On the other hand, in the medical field, the situation has remained largely the same for several years. However, unlike other mental disorders, particularly neurotic disorders, medication remains the cornerstone of psychotherapy for schizophrenia.

Dollfuss said, “After a vacuum starting in the second decade of the current century, when laboratories actually stopped their investments in psychiatry, a real innovation trend is currently being recorded.”

At the present stage, tangible innovations relate to the follow-up of patients, for example through the development of computer applications that facilitate contact with the psychiatrist, and the method of taking the already known medications.

Thus, in April, the US health authorities approved a treatment developed by the Israeli company “Teva” and the French “Medensil”. The molecule, originally known to psychiatrists, will be administered by injection, not by mouth. Thus, the drug can be gradually released into the body over a period of weeks, rather than requiring daily intake.

The challenge is to allow for better monitoring of medications when many patients, due to their disorders, have to stop taking regular medication. According to various sources, this was the case with the Reims attacker.

Although this is a promising advance at the therapeutic level, we cannot talk about a revolution associated, for example, with the emergence of new molecules.
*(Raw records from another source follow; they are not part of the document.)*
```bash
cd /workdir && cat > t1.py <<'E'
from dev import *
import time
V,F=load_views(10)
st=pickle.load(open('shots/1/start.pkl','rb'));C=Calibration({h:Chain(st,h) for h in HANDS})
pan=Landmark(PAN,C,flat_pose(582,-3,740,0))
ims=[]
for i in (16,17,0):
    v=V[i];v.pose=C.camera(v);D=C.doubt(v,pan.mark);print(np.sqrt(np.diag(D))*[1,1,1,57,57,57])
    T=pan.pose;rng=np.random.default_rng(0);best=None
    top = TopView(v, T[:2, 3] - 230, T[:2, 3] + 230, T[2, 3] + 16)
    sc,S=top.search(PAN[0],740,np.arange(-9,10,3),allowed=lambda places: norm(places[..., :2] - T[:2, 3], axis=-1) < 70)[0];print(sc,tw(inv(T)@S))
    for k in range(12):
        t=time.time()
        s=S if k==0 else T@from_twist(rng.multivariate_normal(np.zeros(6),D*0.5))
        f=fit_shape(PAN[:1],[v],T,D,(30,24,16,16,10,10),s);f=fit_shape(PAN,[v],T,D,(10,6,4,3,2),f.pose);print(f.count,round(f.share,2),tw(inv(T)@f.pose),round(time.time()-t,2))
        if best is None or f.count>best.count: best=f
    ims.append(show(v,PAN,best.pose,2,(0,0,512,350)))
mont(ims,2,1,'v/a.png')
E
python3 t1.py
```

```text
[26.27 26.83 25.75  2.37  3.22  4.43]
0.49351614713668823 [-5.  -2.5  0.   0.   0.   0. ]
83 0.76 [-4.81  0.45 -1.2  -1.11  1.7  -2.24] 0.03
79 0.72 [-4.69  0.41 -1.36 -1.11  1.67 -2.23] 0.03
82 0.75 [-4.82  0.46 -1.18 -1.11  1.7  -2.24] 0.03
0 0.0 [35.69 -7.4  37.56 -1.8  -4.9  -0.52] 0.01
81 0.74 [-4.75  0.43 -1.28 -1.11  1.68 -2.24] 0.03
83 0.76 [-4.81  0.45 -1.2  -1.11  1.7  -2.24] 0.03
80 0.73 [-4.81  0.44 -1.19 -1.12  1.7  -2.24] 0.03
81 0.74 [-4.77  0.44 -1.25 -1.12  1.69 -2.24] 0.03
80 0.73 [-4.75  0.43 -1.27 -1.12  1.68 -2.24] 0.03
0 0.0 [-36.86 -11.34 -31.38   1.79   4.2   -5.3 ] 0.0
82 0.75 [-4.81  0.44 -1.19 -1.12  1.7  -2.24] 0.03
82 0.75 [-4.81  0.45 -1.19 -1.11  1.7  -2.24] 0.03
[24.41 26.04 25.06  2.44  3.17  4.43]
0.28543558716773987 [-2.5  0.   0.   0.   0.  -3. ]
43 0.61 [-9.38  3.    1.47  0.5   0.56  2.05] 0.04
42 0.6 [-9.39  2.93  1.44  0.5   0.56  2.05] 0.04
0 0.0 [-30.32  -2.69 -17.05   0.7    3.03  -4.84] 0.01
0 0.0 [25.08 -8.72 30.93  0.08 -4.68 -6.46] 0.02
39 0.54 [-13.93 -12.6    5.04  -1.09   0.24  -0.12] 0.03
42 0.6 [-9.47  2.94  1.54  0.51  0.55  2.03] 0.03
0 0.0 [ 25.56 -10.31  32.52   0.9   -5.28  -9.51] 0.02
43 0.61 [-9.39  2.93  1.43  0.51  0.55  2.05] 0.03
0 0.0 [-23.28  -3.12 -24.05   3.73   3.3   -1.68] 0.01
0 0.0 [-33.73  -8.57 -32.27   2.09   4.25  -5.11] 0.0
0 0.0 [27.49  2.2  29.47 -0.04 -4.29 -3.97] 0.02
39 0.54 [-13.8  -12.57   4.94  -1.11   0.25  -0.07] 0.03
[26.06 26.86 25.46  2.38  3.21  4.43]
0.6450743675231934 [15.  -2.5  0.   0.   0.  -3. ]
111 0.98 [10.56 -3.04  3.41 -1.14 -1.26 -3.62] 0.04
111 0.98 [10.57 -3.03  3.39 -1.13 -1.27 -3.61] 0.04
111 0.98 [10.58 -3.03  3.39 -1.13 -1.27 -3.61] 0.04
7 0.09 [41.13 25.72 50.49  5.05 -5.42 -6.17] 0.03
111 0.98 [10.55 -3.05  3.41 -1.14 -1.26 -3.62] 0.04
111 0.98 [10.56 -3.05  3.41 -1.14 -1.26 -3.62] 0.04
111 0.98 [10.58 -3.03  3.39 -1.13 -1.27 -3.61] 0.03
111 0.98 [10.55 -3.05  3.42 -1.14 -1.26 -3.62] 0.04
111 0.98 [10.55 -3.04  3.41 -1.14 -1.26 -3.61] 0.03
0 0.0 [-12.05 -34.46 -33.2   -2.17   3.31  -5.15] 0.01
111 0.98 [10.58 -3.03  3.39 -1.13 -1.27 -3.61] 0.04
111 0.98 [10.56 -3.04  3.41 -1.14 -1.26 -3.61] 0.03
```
But in this area, too, progress finally seems possible.

“The drugs that are being explored are really interesting because of their new mechanisms of action,” Dollfuss explains.

The molecules currently used in schizophrenia basically boil down to one mode of action: they block the action of dopamine, a molecule that has a central effect on the nervous system.

However, dopamine appears to play a complex role in schizophrenia, whether it is excessive at some levels or insufficient at others, and these treatments, which are very effective against symptoms such as hallucinations, do not improve other aspects of the disease, such as loss of will or language.

In the face of this observation, research has finally focused on other molecules, whose mode of action is broader by regulating dopamine transmission rather than inhibiting it, while acting in parallel with other molecules potentially implicated in schizophrenia disorders.

Research on these therapies that specifically target a protein called TAAR1 is at an advanced stage, as large-scale, so-called Phase III studies are beginning to report good results. “It’s a really promising path,” Dollfuss concludes.